Posted: Wed Jun 27, 2012 11:16 am
by Fjgrogan
I think Maria is having enough difficulty coping with mainstream Finnish without worrying about dying dialects, although I agree that it is a pity when dialects are allowed to die. I remember feeeling somewhat embarrassed when I needed to rely on my then three -year-old granddaughter to interpret for me! With a language as complicated as Finnish the only real way to learn is the natural way, as a child.

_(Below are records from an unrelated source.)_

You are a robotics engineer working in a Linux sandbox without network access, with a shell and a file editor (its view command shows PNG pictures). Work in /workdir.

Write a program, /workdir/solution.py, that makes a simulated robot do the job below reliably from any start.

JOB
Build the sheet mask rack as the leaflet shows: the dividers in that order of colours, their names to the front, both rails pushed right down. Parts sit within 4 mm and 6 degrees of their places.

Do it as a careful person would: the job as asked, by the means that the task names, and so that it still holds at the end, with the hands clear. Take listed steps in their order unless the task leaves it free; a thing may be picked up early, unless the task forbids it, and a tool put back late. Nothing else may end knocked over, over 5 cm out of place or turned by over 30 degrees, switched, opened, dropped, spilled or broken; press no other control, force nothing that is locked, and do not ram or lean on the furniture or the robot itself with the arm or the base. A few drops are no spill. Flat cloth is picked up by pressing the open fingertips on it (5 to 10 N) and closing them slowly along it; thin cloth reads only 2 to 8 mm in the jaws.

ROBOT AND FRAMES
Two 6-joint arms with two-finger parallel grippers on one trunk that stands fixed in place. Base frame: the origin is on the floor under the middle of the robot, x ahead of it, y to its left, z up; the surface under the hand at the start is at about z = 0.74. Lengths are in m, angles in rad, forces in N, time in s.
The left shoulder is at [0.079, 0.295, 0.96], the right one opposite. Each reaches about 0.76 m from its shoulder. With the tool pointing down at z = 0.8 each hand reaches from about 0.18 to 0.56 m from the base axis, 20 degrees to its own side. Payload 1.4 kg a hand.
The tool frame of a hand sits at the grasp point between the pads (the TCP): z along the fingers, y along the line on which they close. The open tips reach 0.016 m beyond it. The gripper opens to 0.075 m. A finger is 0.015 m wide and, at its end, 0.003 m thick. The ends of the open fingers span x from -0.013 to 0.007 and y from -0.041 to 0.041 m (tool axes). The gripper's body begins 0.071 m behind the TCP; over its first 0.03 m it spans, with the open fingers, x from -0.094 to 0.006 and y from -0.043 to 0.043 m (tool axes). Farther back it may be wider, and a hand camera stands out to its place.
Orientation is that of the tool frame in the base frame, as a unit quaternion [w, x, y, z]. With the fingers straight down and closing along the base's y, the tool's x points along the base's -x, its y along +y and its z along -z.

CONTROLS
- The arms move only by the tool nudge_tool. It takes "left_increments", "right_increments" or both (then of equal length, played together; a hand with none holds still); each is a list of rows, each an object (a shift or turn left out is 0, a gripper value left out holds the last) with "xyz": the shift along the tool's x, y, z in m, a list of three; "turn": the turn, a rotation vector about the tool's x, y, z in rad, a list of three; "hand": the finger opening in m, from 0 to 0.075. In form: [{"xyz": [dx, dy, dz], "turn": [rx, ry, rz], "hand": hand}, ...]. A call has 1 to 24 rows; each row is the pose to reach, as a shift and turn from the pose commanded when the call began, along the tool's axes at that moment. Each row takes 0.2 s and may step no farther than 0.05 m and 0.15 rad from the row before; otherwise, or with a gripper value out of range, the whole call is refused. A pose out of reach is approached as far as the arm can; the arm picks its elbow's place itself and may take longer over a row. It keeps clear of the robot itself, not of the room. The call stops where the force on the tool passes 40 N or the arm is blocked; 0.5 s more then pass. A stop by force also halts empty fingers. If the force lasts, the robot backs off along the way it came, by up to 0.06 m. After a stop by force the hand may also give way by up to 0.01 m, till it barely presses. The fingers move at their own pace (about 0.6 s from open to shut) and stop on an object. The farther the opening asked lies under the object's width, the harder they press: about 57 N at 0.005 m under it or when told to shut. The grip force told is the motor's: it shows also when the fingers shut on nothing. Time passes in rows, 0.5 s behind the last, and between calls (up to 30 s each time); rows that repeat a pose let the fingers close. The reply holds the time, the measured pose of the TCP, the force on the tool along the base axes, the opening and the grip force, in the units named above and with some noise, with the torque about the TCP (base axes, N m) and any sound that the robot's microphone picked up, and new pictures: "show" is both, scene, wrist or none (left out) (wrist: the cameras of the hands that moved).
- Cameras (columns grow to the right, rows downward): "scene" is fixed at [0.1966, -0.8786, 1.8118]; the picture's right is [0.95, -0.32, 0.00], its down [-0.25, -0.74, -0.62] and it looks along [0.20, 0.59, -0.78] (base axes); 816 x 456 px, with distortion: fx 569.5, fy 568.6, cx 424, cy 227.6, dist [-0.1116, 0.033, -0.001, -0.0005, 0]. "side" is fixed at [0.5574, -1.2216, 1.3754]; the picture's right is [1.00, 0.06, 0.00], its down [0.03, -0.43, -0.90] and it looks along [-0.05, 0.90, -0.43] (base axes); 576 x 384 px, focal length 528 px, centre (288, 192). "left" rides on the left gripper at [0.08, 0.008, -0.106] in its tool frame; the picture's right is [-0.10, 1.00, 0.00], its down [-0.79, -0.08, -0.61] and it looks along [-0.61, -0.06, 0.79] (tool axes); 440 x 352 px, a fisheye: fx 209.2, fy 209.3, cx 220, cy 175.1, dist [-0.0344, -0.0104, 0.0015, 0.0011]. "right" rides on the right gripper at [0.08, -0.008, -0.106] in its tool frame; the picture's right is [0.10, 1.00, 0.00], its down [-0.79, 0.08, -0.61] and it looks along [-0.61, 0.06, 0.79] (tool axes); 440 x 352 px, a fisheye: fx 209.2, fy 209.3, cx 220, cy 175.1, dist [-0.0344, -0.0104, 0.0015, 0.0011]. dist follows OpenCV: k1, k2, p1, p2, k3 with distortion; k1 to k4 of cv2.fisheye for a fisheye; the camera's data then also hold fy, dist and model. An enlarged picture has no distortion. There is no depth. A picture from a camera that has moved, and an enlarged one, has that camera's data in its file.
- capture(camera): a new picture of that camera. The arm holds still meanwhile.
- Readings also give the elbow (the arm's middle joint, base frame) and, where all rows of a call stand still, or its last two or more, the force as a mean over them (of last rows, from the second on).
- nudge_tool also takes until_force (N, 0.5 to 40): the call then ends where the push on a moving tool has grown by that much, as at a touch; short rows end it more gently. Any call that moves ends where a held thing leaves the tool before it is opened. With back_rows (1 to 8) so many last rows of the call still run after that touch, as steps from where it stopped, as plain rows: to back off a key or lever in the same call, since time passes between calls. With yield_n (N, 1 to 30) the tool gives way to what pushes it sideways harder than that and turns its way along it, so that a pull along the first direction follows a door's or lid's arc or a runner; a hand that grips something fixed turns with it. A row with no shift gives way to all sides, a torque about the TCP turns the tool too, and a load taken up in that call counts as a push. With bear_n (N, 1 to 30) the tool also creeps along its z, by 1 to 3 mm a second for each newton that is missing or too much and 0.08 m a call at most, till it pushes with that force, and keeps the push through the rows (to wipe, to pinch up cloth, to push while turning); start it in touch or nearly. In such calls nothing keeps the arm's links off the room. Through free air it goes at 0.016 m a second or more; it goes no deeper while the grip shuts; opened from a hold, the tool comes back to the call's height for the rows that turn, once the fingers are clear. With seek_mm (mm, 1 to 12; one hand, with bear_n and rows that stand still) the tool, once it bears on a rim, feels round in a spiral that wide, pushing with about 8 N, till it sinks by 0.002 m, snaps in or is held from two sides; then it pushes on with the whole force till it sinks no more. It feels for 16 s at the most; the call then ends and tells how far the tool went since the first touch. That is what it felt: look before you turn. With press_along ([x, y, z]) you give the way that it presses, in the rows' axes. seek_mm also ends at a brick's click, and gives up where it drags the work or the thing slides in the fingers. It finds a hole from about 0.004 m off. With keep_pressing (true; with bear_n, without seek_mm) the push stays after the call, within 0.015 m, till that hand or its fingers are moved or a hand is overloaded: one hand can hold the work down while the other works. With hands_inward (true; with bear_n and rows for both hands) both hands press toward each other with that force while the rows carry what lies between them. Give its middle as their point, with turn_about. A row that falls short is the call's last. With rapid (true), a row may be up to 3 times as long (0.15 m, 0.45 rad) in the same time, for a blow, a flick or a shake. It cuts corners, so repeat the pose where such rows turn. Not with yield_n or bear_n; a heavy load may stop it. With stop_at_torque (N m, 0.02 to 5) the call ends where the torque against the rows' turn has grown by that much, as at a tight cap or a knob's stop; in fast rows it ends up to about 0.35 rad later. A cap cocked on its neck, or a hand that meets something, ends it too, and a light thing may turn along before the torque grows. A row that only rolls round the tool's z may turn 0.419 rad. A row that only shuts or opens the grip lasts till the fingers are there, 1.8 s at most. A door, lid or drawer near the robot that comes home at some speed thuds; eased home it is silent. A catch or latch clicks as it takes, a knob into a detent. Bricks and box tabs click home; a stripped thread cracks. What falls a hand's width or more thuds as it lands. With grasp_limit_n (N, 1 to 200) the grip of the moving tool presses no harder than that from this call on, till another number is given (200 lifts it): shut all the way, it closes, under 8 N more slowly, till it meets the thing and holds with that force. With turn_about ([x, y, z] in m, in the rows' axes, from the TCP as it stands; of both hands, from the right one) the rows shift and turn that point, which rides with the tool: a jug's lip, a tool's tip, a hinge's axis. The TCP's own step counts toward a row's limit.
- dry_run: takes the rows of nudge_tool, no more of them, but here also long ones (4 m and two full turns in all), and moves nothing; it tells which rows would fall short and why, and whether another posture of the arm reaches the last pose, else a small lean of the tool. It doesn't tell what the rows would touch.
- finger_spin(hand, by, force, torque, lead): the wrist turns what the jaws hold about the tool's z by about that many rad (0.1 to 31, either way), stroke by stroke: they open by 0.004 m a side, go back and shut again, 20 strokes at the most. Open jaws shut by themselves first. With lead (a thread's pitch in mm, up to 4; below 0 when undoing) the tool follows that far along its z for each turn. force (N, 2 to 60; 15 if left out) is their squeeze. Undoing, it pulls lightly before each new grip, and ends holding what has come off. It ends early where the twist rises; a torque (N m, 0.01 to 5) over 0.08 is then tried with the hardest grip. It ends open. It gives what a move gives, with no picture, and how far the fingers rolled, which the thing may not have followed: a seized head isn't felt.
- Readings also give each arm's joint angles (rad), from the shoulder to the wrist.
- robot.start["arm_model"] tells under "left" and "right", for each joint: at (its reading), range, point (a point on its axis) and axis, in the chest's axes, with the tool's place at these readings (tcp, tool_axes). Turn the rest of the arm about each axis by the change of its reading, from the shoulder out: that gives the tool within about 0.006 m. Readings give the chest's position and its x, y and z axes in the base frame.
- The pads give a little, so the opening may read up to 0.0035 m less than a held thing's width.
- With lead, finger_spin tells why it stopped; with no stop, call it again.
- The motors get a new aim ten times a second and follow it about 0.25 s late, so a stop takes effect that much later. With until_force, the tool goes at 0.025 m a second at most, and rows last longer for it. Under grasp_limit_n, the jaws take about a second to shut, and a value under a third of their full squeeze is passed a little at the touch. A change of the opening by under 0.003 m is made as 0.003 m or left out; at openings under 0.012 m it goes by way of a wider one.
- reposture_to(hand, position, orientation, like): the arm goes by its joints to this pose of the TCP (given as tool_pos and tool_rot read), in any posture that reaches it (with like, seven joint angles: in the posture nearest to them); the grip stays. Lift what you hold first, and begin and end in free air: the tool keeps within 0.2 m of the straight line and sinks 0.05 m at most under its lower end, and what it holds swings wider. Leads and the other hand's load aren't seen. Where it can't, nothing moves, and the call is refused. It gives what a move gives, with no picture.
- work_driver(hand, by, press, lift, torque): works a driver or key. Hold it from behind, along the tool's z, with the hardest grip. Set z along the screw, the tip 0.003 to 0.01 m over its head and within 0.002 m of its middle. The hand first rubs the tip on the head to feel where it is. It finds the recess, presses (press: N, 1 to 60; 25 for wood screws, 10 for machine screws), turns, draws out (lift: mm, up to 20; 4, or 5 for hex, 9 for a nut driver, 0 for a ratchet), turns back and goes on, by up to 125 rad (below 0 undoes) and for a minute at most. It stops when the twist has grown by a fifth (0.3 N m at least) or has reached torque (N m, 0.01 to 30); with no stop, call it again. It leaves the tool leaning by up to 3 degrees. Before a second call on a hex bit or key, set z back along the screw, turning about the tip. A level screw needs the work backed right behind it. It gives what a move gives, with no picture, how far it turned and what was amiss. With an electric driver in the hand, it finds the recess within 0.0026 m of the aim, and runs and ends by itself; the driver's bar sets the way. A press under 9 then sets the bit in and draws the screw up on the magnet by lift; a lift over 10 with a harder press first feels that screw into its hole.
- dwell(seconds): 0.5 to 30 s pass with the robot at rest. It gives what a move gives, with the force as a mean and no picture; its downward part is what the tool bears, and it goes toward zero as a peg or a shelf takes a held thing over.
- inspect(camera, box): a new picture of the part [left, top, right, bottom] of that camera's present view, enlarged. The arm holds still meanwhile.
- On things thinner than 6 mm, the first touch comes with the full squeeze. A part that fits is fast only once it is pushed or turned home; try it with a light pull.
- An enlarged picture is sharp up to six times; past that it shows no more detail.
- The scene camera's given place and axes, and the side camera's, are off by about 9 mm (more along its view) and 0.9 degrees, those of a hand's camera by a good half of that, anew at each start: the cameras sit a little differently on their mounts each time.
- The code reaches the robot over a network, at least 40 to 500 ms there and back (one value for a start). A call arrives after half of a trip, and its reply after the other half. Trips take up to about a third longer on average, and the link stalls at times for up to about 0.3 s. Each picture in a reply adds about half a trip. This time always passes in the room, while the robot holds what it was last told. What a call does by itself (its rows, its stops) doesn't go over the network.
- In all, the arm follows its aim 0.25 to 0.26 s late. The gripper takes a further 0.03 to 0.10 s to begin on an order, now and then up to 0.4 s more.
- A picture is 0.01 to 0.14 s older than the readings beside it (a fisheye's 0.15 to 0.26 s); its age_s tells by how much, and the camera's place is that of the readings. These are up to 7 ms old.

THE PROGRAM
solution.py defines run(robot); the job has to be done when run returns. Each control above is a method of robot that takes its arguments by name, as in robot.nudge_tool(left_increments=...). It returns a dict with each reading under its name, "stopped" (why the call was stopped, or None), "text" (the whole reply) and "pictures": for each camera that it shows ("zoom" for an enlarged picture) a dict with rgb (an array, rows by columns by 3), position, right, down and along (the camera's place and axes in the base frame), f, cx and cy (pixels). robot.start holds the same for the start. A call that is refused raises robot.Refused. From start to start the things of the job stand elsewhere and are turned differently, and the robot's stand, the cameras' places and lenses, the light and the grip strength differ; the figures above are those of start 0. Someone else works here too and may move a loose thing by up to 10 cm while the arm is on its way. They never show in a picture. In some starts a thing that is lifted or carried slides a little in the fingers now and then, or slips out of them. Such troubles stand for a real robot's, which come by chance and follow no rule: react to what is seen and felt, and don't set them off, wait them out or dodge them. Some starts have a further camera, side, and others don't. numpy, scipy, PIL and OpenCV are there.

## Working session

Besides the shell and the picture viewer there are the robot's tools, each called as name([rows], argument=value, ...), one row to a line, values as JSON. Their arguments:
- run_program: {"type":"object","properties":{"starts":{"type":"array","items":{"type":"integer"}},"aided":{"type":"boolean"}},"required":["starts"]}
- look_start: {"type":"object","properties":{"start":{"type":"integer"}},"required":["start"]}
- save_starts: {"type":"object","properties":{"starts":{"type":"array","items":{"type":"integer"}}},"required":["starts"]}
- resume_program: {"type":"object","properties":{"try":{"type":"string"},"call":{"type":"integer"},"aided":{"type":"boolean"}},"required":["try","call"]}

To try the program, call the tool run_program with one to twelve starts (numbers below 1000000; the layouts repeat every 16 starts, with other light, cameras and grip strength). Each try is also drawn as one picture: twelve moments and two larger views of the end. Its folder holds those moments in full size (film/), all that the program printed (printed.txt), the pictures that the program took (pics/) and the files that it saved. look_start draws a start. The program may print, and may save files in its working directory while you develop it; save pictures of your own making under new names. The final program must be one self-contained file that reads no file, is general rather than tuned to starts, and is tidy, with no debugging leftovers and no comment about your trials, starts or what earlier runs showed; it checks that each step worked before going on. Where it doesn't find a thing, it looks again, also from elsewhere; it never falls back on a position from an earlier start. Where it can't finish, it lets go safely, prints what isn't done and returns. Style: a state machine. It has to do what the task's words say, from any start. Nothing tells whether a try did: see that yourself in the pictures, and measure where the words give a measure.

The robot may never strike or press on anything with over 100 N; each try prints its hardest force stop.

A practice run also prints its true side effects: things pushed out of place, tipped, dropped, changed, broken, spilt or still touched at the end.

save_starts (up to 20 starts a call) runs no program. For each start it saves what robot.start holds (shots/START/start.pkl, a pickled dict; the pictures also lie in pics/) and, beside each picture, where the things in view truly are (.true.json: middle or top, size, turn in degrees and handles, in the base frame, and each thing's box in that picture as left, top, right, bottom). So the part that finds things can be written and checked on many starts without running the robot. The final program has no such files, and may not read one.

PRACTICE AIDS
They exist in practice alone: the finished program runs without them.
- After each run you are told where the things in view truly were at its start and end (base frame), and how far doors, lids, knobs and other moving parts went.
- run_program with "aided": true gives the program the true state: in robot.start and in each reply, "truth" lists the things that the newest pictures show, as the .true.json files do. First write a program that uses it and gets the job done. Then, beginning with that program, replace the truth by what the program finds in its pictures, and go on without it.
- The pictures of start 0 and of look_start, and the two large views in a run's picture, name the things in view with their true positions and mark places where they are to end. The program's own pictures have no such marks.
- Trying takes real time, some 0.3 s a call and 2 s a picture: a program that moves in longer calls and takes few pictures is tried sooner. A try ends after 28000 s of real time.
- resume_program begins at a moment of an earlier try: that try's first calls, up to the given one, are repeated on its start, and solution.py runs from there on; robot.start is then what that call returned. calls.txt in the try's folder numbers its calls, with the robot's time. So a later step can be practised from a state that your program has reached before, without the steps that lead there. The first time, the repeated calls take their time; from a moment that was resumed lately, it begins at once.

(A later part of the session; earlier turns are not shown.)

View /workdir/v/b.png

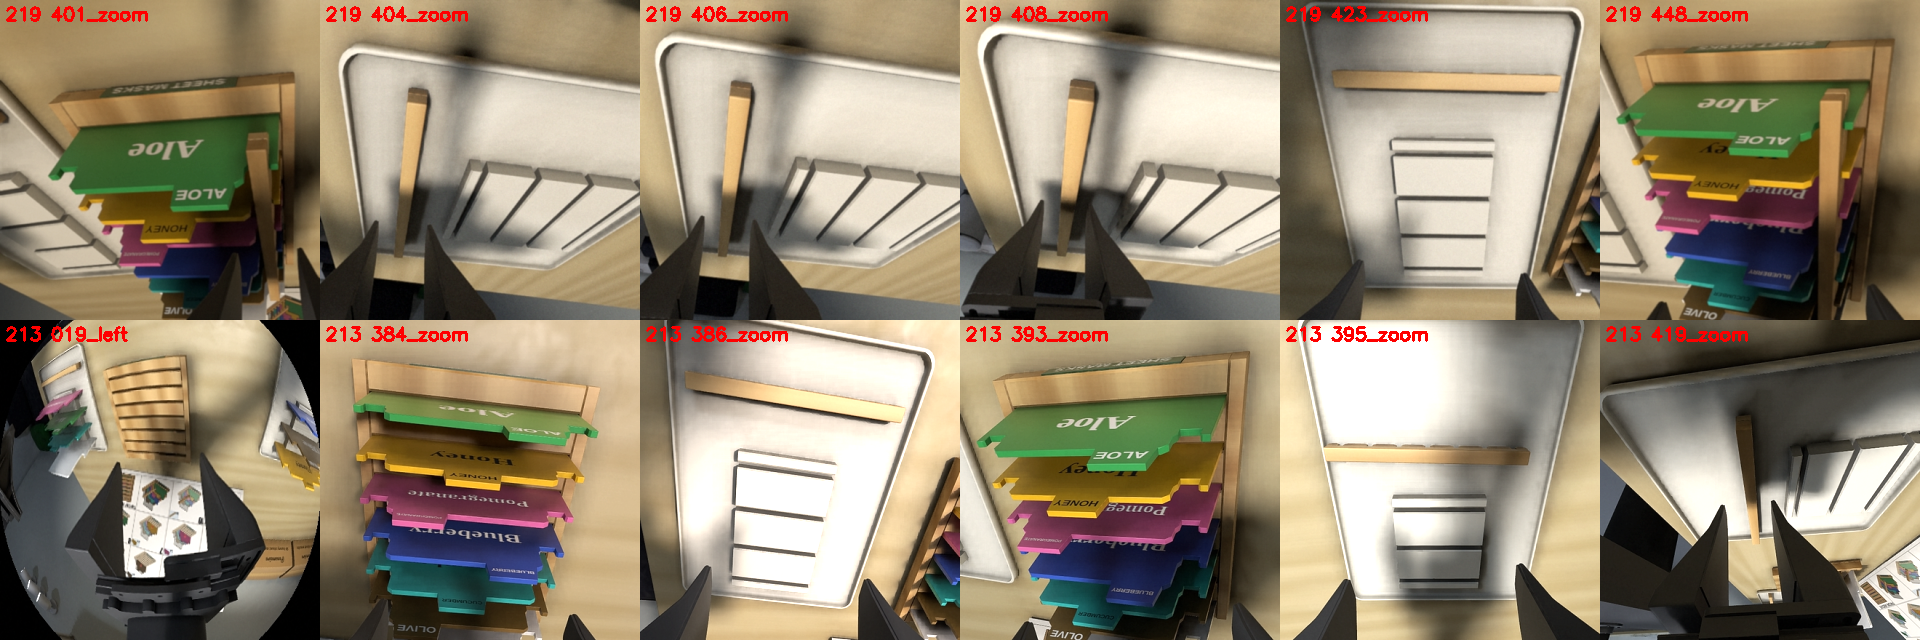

Re: Where have all the posters

Posted: Wed Jun 27, 2012 5:34 pm
by sejintenej
jhopgood wrote: My daughter in law sent me the following:
The language my father grew up speaking in his home is called “Tornedalian Finish” in Swedish, or in Finish (more commonly used for some reason) Meän Kieli. It was recognised as a minority language by EU around ten years ago, before then it was only a spoken language. Nowadays one can actually buy literature written in Meän Kieli.
Unfortunately it is dying out, as so many old dialects.
I have no idea what it sounds like and my son hasn't tried to learn it.
English has dialects like Yorkshire, Glaswegian etc. etc. many of which are a problem for those from the smoke. Many other languages are beset by dialects which, unfortunately, I have been really hit by.
As a sprog the local dialect included (if it wasn't pure) Devonian so when I got to CH I found them pretty difficult to understand (Mr Jones of Prep A was most 'unhelpful).
First job was in northern Norway where the language has/had three genders as logical as French and German genders. Coming south to Bergen and they had done away with one of the genders, created a few new letters and changed some critical words (like the number seven - syve = sjue). Later on I discovered it was more critical than that with villages just miles apart having different dialects.
In Brasil, Carioca (Rio de Janeiro dialect) is allegedly incomprehensible to people from São Paulo which is different again from the language in the southern states where one word in three is pure High German. Here in France each village has its patois, there are several varieties of Occitan (which covers the Italian border virtually to the Atlantic) with Catalan being the most famous.
A good French friend has just sent his children to the local school; the teacher, posted from the north, has decided that these children don't speak French and, at 4 and 6, they are being kept in for an hour a day to "learn French". I have always understood them clearly with my "Cullen" variety of CH French which says a lot about the teachers!. As for Canadian French - ouch, whilst the New Orleans version ........
South American Spanish varieties (and even Llanito from Gibraltar) are different in vocabulary, grammar, pronunciation and usage to Castillian Spanish whilst Paraguayan "Spanish" I found totally impossible. I was amazed to find that Llanito was the patois in the Canary Islands

We just have to get along with those we need to know and the best of luck with the Finnish. The man I had respect for was one of the late Pope's advisers who allegedly learned a new language every year.